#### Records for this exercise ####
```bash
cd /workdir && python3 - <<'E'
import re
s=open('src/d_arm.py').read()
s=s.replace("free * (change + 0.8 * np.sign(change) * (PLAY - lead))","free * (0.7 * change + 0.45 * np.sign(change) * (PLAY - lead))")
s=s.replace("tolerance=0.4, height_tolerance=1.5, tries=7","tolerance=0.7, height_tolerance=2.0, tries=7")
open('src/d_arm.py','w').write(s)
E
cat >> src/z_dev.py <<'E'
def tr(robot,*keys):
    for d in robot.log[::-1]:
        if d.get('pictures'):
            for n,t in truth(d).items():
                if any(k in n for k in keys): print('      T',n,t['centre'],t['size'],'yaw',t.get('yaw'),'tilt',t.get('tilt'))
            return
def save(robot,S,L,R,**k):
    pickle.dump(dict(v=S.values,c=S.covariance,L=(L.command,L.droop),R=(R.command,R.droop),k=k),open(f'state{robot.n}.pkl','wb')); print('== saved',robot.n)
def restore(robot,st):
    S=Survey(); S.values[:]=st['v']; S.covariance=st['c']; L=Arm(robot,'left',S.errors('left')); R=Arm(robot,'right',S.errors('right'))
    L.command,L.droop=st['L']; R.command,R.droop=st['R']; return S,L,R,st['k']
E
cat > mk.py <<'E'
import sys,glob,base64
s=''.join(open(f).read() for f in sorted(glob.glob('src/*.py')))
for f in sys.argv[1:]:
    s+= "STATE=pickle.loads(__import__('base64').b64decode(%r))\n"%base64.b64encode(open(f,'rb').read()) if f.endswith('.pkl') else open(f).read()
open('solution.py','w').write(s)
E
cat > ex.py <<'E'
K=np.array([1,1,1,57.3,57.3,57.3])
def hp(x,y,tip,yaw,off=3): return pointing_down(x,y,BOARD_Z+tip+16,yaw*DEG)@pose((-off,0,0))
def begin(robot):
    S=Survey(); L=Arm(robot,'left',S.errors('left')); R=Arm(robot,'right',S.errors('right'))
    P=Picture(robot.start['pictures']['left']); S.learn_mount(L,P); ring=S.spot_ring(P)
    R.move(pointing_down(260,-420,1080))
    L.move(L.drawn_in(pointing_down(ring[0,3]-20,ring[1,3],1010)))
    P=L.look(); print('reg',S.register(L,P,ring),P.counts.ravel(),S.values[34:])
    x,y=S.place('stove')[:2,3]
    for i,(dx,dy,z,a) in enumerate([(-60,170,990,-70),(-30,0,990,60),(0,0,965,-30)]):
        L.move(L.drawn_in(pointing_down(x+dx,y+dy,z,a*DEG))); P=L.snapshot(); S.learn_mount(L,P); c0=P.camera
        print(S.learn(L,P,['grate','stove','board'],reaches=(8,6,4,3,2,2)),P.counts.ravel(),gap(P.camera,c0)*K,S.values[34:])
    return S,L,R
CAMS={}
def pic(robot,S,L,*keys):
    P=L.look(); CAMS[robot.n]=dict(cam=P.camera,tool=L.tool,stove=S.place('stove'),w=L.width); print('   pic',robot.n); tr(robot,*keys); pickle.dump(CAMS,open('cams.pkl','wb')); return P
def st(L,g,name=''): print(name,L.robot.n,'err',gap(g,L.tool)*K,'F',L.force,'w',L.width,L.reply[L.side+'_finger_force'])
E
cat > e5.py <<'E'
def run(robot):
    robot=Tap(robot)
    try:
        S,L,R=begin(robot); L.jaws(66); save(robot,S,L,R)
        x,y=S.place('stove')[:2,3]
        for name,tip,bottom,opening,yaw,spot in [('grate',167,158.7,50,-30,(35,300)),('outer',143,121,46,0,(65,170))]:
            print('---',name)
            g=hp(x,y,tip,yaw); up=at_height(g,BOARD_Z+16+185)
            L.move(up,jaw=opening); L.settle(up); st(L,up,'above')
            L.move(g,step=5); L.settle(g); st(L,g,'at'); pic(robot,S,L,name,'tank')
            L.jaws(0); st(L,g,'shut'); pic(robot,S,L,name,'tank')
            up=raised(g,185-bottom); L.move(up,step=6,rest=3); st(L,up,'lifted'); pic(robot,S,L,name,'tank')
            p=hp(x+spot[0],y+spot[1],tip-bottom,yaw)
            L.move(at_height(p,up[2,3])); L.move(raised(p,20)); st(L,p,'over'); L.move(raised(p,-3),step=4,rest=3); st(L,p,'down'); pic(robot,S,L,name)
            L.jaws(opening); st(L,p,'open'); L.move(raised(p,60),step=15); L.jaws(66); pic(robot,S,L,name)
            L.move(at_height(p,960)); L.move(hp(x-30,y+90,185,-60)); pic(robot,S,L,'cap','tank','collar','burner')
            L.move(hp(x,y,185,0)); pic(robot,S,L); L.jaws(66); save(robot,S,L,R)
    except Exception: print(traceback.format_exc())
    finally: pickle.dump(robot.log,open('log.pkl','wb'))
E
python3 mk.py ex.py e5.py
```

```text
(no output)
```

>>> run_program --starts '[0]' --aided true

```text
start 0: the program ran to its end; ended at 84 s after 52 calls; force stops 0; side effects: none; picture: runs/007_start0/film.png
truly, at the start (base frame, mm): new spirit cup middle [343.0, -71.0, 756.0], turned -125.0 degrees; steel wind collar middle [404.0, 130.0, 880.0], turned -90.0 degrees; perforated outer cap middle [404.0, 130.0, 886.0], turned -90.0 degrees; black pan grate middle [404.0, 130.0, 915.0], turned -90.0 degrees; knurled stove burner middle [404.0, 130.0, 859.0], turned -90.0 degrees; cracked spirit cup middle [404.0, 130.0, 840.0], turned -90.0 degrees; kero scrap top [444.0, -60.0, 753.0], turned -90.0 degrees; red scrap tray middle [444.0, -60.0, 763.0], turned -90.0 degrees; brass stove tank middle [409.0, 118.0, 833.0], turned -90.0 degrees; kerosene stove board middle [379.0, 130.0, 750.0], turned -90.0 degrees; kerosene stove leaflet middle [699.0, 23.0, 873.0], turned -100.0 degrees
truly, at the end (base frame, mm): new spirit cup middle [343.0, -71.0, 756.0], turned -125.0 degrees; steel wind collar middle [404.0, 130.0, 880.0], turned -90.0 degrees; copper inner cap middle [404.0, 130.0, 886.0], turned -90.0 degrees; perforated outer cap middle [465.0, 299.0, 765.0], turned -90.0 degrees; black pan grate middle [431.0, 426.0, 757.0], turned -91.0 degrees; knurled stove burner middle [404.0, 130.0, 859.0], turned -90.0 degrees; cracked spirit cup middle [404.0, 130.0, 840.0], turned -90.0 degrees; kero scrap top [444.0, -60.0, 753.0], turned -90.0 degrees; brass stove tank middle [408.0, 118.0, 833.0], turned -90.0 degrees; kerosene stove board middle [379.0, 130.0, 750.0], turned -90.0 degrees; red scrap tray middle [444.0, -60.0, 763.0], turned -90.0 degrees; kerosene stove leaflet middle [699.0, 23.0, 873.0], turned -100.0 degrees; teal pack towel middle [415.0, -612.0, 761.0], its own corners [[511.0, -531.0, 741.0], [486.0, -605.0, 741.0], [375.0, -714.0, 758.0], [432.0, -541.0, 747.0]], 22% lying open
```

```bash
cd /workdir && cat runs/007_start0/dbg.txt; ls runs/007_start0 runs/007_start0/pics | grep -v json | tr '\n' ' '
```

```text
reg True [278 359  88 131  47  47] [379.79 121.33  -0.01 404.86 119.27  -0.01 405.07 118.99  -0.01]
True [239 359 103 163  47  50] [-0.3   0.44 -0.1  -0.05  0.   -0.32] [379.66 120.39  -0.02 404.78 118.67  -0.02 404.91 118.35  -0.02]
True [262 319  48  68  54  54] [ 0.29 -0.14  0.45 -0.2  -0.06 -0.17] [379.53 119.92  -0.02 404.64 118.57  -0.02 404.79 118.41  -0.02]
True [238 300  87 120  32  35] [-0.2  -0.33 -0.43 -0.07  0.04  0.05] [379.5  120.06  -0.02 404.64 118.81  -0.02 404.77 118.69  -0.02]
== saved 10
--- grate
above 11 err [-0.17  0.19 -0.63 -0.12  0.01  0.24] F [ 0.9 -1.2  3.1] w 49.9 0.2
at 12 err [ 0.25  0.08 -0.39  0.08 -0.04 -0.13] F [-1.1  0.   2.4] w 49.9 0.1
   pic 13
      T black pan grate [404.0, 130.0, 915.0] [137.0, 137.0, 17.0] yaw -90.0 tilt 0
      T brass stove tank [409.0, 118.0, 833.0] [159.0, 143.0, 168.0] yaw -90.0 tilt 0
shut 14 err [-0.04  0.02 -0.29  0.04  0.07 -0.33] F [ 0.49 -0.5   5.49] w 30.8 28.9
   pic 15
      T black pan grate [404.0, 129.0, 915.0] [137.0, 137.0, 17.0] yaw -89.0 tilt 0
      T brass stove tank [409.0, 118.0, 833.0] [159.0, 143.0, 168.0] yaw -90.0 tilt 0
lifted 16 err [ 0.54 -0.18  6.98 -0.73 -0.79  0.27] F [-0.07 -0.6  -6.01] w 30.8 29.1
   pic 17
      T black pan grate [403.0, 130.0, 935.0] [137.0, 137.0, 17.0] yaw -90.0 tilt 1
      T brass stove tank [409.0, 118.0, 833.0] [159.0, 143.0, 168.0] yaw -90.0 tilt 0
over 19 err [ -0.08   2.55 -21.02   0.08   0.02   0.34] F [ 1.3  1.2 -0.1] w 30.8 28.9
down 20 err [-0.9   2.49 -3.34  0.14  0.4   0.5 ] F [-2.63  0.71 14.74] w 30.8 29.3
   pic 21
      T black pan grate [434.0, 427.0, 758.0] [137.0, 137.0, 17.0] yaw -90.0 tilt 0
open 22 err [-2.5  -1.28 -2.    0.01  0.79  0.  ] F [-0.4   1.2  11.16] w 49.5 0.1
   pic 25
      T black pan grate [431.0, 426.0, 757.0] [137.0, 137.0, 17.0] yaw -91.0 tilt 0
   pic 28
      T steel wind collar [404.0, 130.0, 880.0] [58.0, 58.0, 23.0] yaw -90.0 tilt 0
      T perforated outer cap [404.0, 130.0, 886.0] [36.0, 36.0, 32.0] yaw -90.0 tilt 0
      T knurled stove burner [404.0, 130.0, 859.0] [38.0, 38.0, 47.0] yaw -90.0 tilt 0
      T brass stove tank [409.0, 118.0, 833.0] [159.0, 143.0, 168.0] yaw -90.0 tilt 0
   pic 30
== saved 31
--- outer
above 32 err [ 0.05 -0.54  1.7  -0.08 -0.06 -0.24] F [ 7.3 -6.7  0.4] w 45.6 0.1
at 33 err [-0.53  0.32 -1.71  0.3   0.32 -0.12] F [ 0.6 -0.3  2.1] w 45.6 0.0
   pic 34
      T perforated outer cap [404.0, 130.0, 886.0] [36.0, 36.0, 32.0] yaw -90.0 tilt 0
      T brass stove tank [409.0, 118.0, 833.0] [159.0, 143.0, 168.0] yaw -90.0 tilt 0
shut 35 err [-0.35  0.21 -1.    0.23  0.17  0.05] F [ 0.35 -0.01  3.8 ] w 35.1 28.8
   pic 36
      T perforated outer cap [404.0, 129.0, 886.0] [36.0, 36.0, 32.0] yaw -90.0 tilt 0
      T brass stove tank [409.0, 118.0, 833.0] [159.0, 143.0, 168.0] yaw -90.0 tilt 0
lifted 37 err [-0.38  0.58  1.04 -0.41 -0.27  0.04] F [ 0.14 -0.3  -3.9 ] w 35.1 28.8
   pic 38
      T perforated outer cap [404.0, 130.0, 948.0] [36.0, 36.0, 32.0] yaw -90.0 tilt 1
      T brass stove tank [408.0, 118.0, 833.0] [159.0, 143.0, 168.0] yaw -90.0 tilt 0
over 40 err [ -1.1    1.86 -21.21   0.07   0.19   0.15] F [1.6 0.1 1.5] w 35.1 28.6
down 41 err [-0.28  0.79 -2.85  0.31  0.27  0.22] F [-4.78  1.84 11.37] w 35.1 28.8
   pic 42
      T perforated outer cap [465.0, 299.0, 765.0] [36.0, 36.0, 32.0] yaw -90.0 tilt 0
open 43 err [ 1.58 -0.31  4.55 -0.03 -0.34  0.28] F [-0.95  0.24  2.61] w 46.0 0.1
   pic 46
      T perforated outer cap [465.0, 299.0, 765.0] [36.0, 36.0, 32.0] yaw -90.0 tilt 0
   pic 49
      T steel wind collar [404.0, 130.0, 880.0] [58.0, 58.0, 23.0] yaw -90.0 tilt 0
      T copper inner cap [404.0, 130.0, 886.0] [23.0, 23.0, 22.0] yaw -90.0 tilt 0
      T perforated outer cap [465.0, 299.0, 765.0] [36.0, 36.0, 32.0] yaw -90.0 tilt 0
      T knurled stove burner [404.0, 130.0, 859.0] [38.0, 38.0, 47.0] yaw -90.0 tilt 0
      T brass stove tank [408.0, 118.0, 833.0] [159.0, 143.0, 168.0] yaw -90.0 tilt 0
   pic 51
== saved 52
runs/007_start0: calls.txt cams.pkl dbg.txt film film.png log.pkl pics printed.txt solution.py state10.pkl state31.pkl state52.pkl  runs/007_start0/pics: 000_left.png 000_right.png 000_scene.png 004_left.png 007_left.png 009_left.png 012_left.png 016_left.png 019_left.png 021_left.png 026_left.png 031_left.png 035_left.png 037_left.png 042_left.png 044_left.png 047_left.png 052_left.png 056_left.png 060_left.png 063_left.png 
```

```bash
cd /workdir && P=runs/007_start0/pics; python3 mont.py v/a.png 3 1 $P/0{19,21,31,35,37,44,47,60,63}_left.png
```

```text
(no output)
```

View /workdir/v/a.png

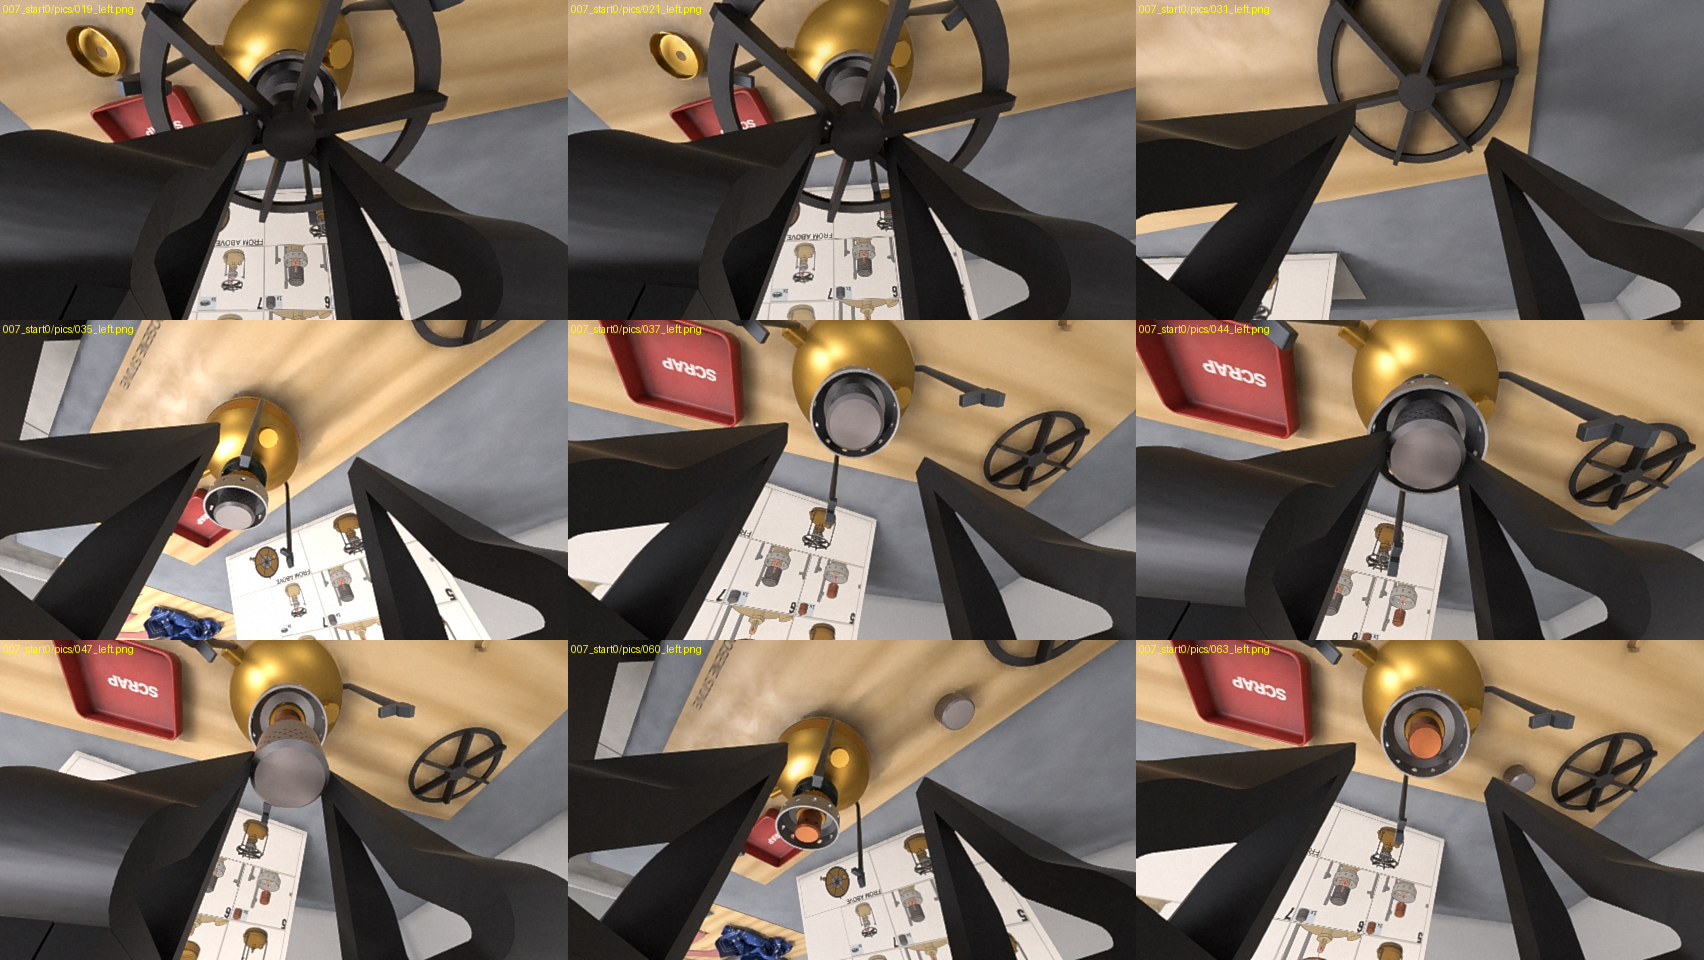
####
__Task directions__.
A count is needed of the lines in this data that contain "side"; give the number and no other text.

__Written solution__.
2